While the market is growing fast (the eCommerce subscriptions market is expected to reach $478 billion by 2025), most businesses struggle with low profit margins and high acquisition costs.
You're wasting money and resources by letting those hard-earned customers go without a fight.
Some churn can't be helped — a customer might need to cut spending, for example.
Other types of churn, like those caused by expired credit cards and spending limits, can be reduced with the right strategies.
The first step to protecting your profits is understanding the different types of churn. Then, it's time to build a fool-proof strategy to bring those subscription customers back into the fold.
Churn Buster offers frictionless churn recovery with custom dunning emails, support escalations, SMS messaging, and more.
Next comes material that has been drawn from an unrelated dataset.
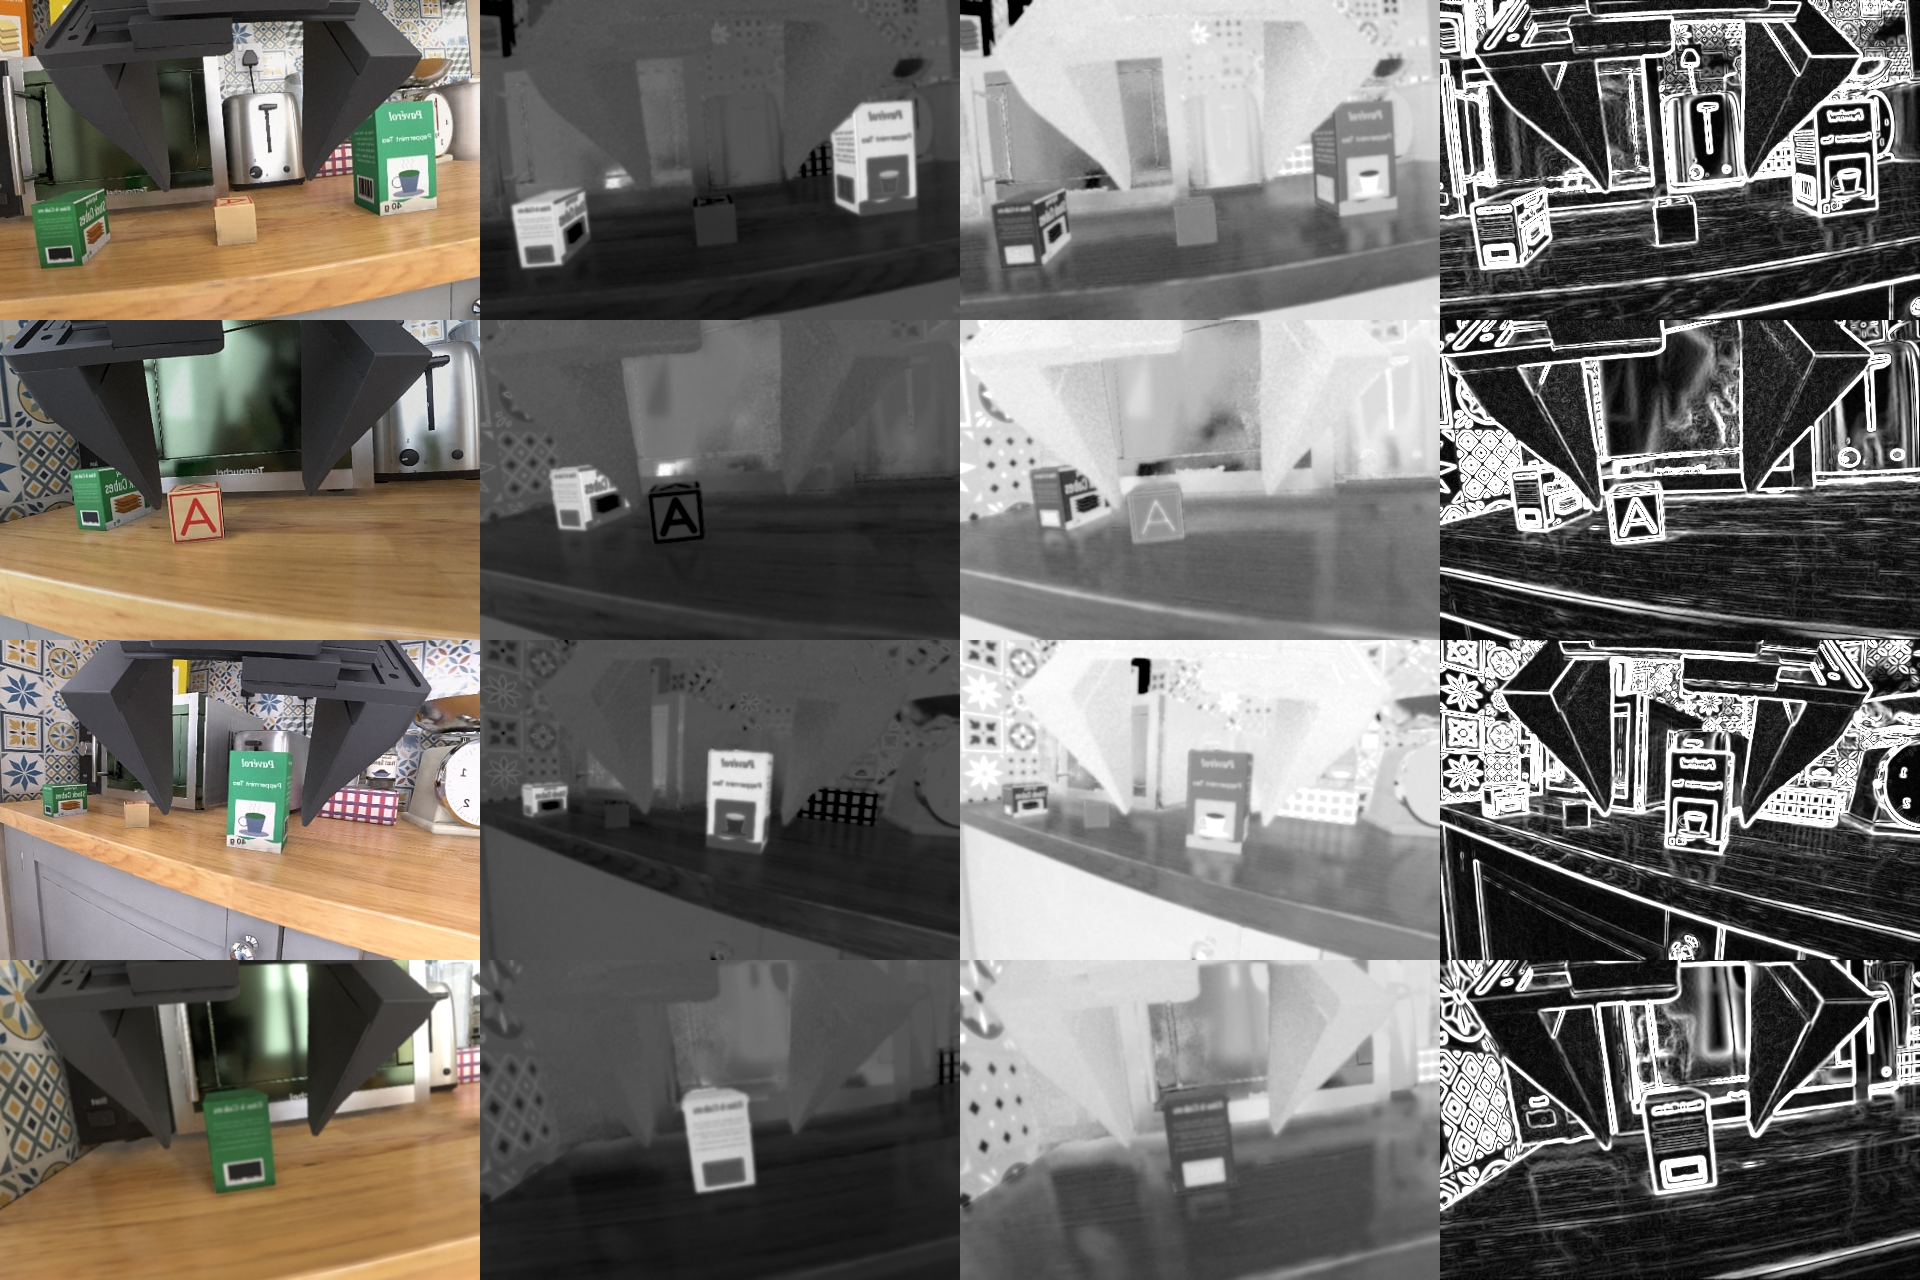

Try it for free.
Voluntary vs involuntary churn: what's the difference?
Voluntary churn occurs when customers make a conscious decision to end their subscription. There can be any number of reasons for voluntary churn, such as:
- Poor customer service
- Perceived lack of value
- Found a service they like better
- Looking to cut costs
- Like a competitor better
- Found a lower-cost solution
Most businesses reduce voluntary churn by improving their offerings or providing better customer service. While that's a step in the right direction, it won't solve all your issues.
That's because there's also involuntary churn — and it accounts for up to 40% of all churn.
Involuntary churn occurs when customers end their subscription due to factors outside of their control. Unlike voluntary churn, they didn't decide to end their subscription because of poor service or lack of value, which means they can be recovered.
The top reasons for involuntary churn include:
- Insufficient funds
- Fraud flag
- Credit card is over the spending limit
- The billing address is out of date
- System or bank errors
- General declines for unknown reasons
Involuntary churn is a silent profit killer, and it's easy to miss if you aren't paying attention.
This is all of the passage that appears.